Bei strömendem Regen und furchtbarer Kälte mussten wir die Waggons verlassen. Entlang der Gleise wurden wir über das sogenannte Niemandsland auf die polnische Seite getrieben. Doch die Polen ließen die Menschen nicht in ihr Land, so dass wir einige Tage unter freiem Himmel auf den Gleisen verbringen mussten. Nach drei Tagen wurden wir von den Polen in eine nahegelegene leerstehende Mühle verfrachtet, die wir nicht verlassen durften. In dieser Mühle, die eine Ruine ohne jegliches Mobiliar war, verbrachten wir fast ein Jahr. Wir schliefen auf Stroh. Einmal täglich erhielten wir vom polnischen Roten Kreuz unsere Verpflegung.
[4]

Es müssen chaotische Zustände geherrscht haben, da die polnischen Behörden mit diesem Zustrom von insgesamt etwa 4.800 Menschen allein in Bentschen völlig unvorbereitet konfrontiert waren. „Mehrere tausend Menschen irrten im Niemandsland umher, drängten sich auf dem Bahngelände, hausten im Stationsgebäude oder auf nahe gelegenen Plätzen in der polnischen Grenzstadt Bentschen sowie auf den die Stadt umgebenden Wiesen. (…) Nachdem sich die polnischen Grenzposten darum bemüht hatten, die Ausgewiesenen zu registrieren bzw. ihre Pässe zu kontrollieren, konnten viele von ihnen innerhalb der ersten zwei Tage in das Landesinnere weiterreisen. Diejenigen allerdings, die nicht wussten wohin und denen man die Einreise verweigerte, wurden in Bentschen interniert.“[5]

Oskar Freudmann, Claire Freudmann, Judenhaus Wiesbaden, Adelheidstr. 94
Ein Ziel der Vertreibung: Schaffung von freiem Wohnraum
Mit Genehmigung des Stadtarchis Pirmasens

Die beiden Töchter Claire und Irma scheinen von dieser Aktion nicht betroffen gewesen zu sein, vermutlich hatten beide zu dieser Zeit ihre Heimatstadt bereits verlassen. Das weitere Schicksal der drei abgeschobenen Familienmitglieder ist nur bruchstückhaft rekonstruierbar. Völlig unbekannt ist, was mit Regina Freudmann nach ihrer Registrierung in Bentschen weiter geschah. Obgleich ihr Name im Gedenkbuch des Bundesarchivs Koblenz nicht aufgenommen ist, muss man davon ausgehen, dass auch sie später der Shoa zum Opfer fiel.[6]

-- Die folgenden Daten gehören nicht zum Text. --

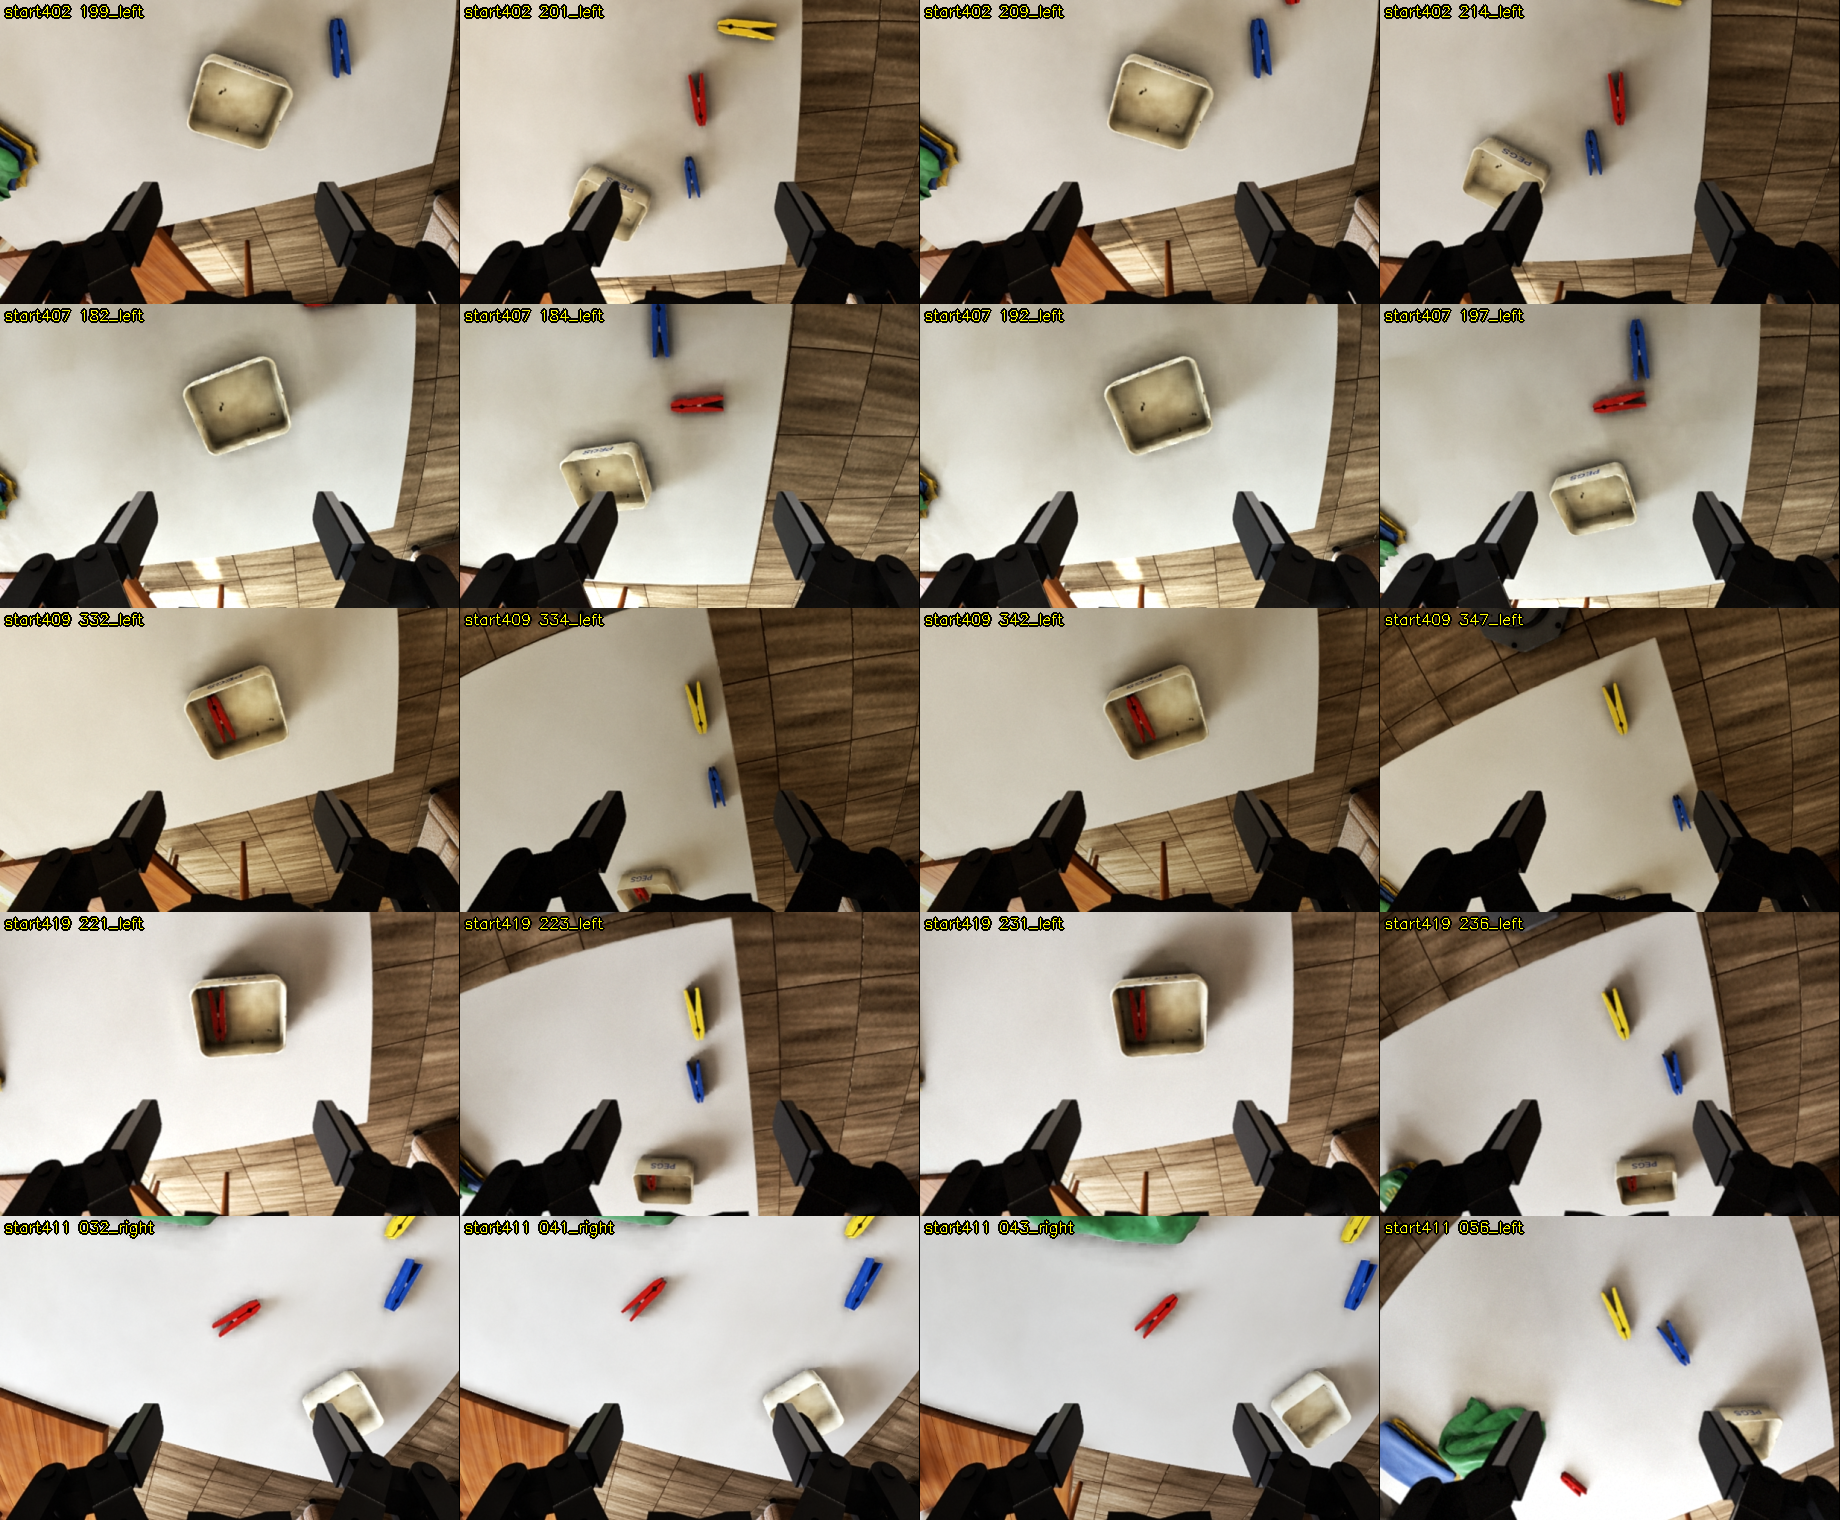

Claire Klara Freudman, Alfons Freudmann, Irma Freudmann, Oskar Freudmann, Regina Freudmann Hanau, Judenhaus Adelheidstr. 94, Wiesbaden
Beleg für die Ermordung von Alfons Freudmann
https://collections.arolsen-archives.org/archive/4117855/?p=1&s=Alfons%20Freudmann&doc_id=4117855

Für den Sohn Alfons ist das gewiss. Er lebte bis zur Besetzung Polens durch die deutschen Truppen in Polen, wurde dann aber am 16. November 1939 inhaftiert und in das KZ Sachsenhausen überstellt. Schon am 20. März des folgenden Jahres wurde er dort ermordet.  Von den Dreien hat allein der Vater überlebt. Allerdings gibt es keine Informationen darüber, wie es ihm gelingen konnte, nach der Abschiebung von Polen nach Belgien zu gelangen, wo er definitiv seit 1940 lebte. Möglicherweise hatte man ihm erlaubt, was auch in vielen anderen Fällen ermöglicht wurde, noch einmal nach Deutschland zurückzukommen, um das Geschäft und einen Verkauf des Hauses in Pirmasens abzuwickeln. Zwar kam es zu einem solchen Verkauf nicht mehr, aber an den Immobilien der Juden bestand überall ein großes Interesse, so auch in Pirmasens, wie ein Schreiben des Oberbürgermeisters an die Bezirksregierung der Pfalz vom Dezember deutlich macht.[7]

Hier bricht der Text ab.